Business

US banks gear up for buyback bonanza after passing stress tests


The US Federal Reserve further loosened restrictions on dividends and buybacks by America’s biggest banks as it released an analysis showing the lenders could suffer almost $500bn in losses and still comfortably meet capital requirements.

Twenty-three banks, including JPMorgan Chase and Goldman Sachs, underwent “stress tests” by the Fed that modelled the financial damage from a series of doomsday scenarios. These included a US stock market crash, a steep drop in economic output, and substantial distress in commercial real estate.

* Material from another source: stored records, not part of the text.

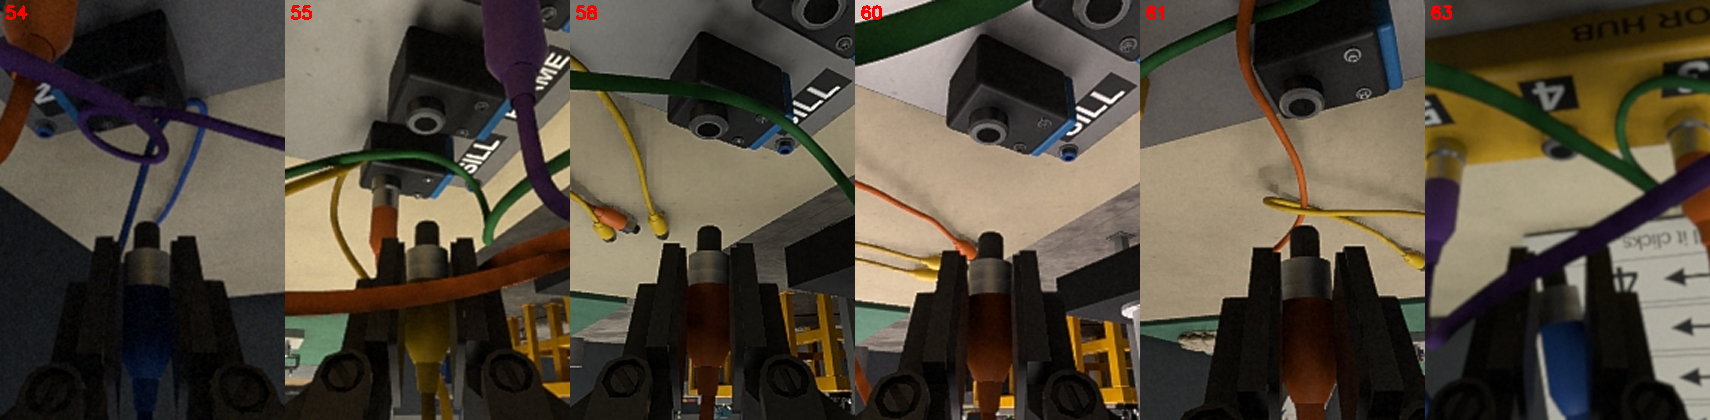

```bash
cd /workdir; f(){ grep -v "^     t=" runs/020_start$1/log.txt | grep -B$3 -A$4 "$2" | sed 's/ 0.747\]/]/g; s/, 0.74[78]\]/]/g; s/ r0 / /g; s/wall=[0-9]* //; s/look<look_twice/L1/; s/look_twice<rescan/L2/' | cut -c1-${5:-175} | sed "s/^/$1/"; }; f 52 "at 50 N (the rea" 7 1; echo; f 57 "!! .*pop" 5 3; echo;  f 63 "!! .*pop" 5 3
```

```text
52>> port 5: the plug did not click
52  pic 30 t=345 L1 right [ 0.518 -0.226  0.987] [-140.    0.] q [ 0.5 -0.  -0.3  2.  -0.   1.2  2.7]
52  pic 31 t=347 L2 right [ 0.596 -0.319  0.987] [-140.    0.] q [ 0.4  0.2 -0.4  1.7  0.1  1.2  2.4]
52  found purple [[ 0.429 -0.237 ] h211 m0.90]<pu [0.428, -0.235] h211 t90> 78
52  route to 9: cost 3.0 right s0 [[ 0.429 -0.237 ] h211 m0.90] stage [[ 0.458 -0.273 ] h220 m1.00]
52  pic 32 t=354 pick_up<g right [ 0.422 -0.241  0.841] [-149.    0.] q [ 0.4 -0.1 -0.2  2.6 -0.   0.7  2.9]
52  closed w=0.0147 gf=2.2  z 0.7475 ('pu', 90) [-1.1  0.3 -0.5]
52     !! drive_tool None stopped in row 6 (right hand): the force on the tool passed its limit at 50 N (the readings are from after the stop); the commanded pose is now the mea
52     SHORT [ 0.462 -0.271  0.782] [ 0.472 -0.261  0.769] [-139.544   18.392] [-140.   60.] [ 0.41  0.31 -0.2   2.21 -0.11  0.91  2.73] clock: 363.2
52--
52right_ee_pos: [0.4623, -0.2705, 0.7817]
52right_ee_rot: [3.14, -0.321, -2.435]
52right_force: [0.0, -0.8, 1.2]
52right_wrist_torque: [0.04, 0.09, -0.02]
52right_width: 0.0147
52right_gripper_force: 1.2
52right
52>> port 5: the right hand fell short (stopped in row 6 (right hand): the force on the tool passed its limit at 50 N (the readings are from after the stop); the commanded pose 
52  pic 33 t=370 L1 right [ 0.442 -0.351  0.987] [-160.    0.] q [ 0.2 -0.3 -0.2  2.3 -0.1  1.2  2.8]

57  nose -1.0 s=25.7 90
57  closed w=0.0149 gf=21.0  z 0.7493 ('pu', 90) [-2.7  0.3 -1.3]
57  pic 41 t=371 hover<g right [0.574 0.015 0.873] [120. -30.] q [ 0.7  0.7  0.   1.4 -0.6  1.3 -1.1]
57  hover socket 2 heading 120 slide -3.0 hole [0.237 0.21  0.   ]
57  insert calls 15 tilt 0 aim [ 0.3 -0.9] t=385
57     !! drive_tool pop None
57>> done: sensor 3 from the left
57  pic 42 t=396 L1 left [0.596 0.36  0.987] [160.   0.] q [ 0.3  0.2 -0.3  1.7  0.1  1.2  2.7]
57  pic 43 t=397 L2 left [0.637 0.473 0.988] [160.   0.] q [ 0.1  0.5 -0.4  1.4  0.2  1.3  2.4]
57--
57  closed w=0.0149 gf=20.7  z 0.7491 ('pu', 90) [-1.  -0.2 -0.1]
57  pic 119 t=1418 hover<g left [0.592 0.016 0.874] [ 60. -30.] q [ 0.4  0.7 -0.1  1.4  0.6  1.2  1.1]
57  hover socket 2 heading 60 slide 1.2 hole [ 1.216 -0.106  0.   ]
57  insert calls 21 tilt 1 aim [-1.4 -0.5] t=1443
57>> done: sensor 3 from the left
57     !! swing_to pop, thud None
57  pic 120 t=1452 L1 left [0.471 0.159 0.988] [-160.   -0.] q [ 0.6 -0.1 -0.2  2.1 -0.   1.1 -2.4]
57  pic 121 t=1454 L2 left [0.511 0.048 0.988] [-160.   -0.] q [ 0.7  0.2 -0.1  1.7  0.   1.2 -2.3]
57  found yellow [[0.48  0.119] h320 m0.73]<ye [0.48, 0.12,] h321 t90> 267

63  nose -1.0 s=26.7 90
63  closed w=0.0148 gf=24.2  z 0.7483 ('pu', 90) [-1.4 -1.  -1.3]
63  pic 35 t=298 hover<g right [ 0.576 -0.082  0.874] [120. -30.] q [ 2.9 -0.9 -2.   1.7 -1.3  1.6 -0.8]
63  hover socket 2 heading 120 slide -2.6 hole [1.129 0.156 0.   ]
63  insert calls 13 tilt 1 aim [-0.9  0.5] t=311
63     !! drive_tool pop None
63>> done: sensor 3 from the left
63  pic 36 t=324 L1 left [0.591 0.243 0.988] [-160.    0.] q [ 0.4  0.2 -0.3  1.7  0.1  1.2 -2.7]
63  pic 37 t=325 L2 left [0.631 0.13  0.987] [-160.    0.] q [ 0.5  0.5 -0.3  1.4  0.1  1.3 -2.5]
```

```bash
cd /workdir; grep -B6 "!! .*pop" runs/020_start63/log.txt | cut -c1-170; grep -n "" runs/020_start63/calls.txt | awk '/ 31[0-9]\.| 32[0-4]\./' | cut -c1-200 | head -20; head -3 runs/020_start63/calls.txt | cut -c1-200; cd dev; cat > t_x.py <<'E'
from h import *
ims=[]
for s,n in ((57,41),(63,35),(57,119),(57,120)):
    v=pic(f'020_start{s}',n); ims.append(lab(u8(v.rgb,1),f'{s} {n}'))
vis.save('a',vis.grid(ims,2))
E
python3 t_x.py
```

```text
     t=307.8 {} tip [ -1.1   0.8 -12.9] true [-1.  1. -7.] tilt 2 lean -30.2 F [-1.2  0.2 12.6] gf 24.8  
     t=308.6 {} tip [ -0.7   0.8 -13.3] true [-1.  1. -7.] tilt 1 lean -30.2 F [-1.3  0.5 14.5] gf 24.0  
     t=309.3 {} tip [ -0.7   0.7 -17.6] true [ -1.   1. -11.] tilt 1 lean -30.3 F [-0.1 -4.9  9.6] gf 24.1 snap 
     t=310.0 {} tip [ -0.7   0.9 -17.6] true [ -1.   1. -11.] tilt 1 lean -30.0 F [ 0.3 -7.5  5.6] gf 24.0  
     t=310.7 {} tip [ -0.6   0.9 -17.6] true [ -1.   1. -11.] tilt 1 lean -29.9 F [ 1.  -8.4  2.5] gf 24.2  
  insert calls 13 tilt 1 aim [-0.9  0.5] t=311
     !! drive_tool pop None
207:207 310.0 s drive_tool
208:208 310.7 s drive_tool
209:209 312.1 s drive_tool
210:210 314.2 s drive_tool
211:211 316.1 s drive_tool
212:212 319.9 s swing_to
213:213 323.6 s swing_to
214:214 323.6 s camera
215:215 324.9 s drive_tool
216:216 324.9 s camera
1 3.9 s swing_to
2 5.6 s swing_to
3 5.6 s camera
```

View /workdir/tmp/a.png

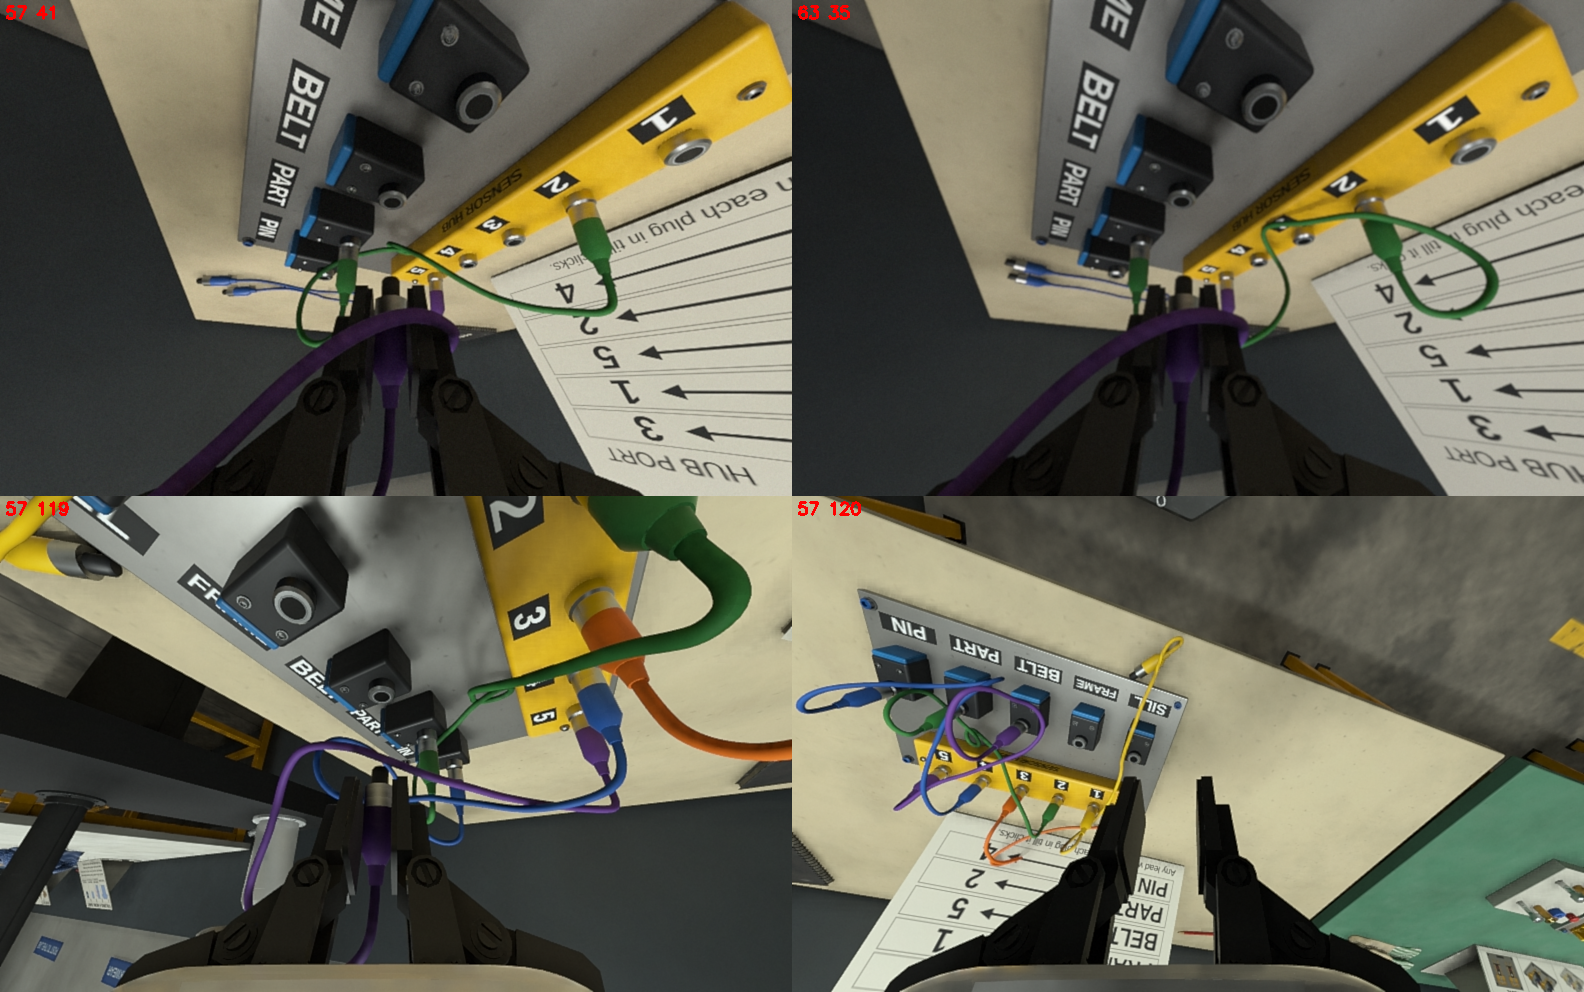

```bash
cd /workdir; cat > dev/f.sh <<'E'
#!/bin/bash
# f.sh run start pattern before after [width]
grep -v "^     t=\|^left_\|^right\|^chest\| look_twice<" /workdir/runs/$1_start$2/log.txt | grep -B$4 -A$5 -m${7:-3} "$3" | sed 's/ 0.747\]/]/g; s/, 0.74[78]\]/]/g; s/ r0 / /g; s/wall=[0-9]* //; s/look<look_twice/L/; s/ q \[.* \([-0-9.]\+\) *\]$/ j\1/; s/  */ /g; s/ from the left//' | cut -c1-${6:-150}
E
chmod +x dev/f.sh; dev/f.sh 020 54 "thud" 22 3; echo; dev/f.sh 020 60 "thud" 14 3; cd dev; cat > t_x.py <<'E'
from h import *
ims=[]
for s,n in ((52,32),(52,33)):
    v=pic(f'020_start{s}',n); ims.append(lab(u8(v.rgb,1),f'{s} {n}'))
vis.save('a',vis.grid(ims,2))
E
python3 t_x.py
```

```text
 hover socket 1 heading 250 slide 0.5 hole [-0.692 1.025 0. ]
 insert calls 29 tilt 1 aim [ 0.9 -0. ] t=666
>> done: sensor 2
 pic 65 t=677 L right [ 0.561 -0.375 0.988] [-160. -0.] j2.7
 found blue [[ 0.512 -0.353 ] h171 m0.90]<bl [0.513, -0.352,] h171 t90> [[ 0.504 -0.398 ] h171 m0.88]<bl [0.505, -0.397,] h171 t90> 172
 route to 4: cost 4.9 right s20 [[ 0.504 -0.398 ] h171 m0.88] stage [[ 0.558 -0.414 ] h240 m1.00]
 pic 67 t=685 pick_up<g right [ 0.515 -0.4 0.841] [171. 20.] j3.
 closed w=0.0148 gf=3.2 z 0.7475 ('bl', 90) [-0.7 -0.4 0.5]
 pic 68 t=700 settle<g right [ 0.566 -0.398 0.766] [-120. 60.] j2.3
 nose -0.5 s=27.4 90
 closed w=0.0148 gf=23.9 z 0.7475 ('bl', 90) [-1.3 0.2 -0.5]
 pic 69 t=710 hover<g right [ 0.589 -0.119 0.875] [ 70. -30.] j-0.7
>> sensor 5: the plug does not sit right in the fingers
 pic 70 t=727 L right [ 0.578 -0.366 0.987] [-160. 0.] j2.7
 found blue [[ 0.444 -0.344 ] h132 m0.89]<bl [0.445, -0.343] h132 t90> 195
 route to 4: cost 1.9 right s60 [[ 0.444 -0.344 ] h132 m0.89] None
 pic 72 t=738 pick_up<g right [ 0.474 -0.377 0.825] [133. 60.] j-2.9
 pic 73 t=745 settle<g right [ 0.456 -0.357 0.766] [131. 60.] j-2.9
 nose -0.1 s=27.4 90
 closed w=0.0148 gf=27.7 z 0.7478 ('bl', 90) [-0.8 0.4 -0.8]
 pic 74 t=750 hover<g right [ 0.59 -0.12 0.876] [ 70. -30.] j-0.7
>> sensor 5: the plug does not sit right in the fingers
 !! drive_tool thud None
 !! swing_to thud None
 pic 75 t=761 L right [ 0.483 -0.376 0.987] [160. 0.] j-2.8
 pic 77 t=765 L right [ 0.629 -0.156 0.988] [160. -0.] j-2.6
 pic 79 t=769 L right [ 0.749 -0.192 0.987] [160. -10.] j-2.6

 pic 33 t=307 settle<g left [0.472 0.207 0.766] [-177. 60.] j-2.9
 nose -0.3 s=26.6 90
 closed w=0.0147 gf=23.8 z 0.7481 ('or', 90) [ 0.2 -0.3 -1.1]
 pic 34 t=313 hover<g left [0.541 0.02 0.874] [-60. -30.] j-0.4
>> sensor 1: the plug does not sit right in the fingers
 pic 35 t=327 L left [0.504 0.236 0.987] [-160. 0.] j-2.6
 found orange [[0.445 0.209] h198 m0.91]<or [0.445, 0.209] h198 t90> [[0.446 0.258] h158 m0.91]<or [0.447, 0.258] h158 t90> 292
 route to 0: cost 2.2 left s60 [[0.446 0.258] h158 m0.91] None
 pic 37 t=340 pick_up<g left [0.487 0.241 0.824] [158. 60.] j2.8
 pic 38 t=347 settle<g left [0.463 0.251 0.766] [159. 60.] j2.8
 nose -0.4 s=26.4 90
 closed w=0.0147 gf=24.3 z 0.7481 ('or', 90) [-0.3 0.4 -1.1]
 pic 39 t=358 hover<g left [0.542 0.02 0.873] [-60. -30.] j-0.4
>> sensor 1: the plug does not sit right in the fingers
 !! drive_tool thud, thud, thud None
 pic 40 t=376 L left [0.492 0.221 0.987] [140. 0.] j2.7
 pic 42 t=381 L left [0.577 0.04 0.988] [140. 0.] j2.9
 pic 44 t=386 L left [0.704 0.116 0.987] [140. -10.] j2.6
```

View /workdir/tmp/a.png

The results, released on Thursday, will pave the way for billions of dollars in stock buybacks and dividends, which bank investors have been eagerly anticipating.

“Over the past year, the Federal Reserve has run three stress tests with several different hypothetical recessions and all have confirmed that the banking system is strongly positioned to support the ongoing recovery,” Randal Quarles, the Fed’s vice-chair for supervision, said.

The annual stress tests showed the country’s largest lenders could withstand $474bn in losses from loans and other positions, and still emerge with more than double the required high-quality common equity tier one, or CET1, capital relative to their risk-weighted assets.

Of those headquartered in the US, investment banking groups Goldman Sachs and Morgan Stanley suffered the biggest hits to their capital ratios in the stress tests, with declines of 5.9 and 4.7 percentage points, respectively.

This compared to an average decline of 2.4 percentage points for the 23 banks that underwent the tests, which included the American subsidiaries of foreign banks with significant US operations.

Consumer debt accounted for a smaller portion of overall losses than previous years since most retail customers spent the past year paying down credit cards and other loans during the Covid-19 pandemic. But an increase in expected losses in commercial and industrial loans more than offset that decline. Nearly $160bn of the losses came from commercial real estate and corporate loans.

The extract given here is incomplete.